H&R Block’s Cash Flow Increases The Safety Of Its Dividend Yield

Recap from June’s Picks

On a price return basis, the Safest Dividend Yields Model Portfolio (-1.7%) underperformed the S&P 500 (+2.0%) by 3.7% from June 23, 2021 through July 20, 2021. On a total return basis, the Model Portfolio (-1.6%) underperformed the S&P 500 (+2.0%) by 3.6% over the same time. The best performing large cap stock was up 6% and the best performing small cap stock was up 7%. Overall, nine out of the 19 Safest Dividend Yield stocks outperformed their respective benchmarks (S&P 500 and Russell 2000) from June 23, 2021 through July 20, 2021.

This Model Portfolio only includes stocks that earn an attractive or very attractive rating, have positive free cash flow and economic earnings, and offer a dividend yield greater than 3%. Companies with strong free cash flow provide higher quality and safer dividend yields because I know they have the cash to support the dividend. I think this portfolio provides a uniquely well-screened group of stocks that can help clients outperform.

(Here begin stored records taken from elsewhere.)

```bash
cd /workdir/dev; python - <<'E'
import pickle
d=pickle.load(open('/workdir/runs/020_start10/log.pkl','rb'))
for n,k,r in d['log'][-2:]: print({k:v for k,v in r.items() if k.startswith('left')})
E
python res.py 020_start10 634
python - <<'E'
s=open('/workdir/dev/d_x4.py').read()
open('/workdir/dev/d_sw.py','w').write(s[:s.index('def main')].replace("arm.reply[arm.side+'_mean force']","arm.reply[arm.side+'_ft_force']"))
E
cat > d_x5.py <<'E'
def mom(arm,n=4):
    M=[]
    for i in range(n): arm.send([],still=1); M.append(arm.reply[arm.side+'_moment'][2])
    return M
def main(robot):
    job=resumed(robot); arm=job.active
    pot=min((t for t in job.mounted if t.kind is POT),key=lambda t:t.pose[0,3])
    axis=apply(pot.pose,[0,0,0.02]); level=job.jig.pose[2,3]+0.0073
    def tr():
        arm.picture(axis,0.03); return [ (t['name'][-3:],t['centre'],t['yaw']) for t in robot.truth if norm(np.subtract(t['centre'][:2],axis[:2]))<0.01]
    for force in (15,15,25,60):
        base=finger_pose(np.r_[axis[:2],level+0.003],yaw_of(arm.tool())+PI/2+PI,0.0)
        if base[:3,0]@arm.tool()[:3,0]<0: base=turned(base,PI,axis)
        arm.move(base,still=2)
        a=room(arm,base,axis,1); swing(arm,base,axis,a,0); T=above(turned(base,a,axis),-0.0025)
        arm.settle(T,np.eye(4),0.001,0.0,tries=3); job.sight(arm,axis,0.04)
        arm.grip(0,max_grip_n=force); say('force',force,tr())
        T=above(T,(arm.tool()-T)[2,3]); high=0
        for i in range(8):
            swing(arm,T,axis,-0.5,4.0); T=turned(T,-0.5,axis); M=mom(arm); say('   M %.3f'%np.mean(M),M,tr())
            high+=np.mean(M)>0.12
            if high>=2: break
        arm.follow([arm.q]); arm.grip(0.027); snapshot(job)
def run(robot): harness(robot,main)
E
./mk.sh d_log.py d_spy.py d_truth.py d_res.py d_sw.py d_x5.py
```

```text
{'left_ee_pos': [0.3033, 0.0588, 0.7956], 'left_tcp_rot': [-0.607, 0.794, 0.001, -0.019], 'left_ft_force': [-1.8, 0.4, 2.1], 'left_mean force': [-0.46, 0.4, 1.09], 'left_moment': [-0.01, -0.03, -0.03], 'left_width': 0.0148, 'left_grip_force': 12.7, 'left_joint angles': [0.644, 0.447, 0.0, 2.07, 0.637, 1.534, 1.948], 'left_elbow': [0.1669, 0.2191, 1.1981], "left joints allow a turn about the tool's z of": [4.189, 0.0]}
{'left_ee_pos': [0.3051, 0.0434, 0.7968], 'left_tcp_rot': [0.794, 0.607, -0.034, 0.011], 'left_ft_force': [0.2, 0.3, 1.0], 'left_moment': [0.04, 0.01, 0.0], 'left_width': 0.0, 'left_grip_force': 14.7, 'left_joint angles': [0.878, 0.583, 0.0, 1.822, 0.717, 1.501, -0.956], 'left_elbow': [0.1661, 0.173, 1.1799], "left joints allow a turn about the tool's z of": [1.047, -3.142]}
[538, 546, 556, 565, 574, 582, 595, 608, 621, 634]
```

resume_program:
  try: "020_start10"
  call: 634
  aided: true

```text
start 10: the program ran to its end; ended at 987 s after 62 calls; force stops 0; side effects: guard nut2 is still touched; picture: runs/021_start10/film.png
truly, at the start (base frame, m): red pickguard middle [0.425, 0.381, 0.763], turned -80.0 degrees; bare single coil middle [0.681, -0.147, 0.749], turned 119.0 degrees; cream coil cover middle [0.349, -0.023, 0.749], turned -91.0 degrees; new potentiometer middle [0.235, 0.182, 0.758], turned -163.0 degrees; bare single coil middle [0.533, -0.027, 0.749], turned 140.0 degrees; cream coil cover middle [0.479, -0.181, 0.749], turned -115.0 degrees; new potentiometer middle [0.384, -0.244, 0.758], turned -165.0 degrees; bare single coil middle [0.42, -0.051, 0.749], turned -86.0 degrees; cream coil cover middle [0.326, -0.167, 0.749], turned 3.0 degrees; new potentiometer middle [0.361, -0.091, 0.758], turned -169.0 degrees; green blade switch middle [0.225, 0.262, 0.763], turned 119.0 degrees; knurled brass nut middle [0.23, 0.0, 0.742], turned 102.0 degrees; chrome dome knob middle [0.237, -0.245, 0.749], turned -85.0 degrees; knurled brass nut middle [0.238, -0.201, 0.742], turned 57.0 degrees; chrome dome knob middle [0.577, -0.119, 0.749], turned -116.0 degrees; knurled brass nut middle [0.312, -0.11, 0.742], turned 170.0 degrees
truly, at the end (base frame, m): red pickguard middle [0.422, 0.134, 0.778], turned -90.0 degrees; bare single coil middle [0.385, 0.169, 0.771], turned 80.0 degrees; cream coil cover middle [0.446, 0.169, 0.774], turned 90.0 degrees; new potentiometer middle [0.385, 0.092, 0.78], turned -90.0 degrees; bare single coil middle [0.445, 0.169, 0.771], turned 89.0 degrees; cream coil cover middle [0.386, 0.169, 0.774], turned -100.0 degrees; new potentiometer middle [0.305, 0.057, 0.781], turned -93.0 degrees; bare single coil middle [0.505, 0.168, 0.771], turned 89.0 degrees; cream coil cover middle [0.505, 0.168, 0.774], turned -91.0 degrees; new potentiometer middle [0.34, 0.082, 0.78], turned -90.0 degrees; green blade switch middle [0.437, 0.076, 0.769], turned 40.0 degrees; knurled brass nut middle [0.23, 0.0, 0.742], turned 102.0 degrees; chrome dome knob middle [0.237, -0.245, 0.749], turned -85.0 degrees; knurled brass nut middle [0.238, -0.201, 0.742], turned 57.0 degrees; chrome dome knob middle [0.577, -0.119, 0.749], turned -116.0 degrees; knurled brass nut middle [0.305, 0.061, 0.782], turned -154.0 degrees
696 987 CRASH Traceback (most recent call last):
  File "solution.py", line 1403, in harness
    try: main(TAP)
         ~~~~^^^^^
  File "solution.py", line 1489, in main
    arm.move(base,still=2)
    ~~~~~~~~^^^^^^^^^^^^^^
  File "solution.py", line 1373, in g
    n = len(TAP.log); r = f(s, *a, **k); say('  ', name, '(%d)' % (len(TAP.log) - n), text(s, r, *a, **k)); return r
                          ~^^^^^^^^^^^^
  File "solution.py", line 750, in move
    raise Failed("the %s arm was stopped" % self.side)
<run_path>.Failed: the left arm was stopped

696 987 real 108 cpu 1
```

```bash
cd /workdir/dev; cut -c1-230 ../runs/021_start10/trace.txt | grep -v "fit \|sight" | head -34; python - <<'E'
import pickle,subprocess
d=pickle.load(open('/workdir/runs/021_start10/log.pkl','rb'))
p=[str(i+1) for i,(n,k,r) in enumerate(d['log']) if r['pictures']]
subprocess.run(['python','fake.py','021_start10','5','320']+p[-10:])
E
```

Featured Stock for July: H&R Block Inc.

H&R Block Inc. (HRB) is the featured stock in July’s Safest Dividend Yields Model Portfolio.

H&R Block has grown revenue by 2% compounded annually and net operating profit after-tax (NOPAT) by 7% compounded annually over the past five years. H&R Block’s NOPAT margin increased from 15% in 2016 to 18% over the trailing-twelve-months (TTM) while its return on invested capital (ROIC) rose from 14% to 21% over the same time.

The firm’s economic earnings, or the true cash flows of the business, increased from $288 million in 2016 to $498 million over the TTM.

Figure 1: H&R Block’s Revenue & NOPAT Since 2016

Free Cash Flow Supports Dividend Payments

H&R Block has paid a quarterly dividend since 1995, and its dividend in fiscal 2021 was $1.04/share. The current quarterly dividend, when annualized provides a 4.4% dividend yield.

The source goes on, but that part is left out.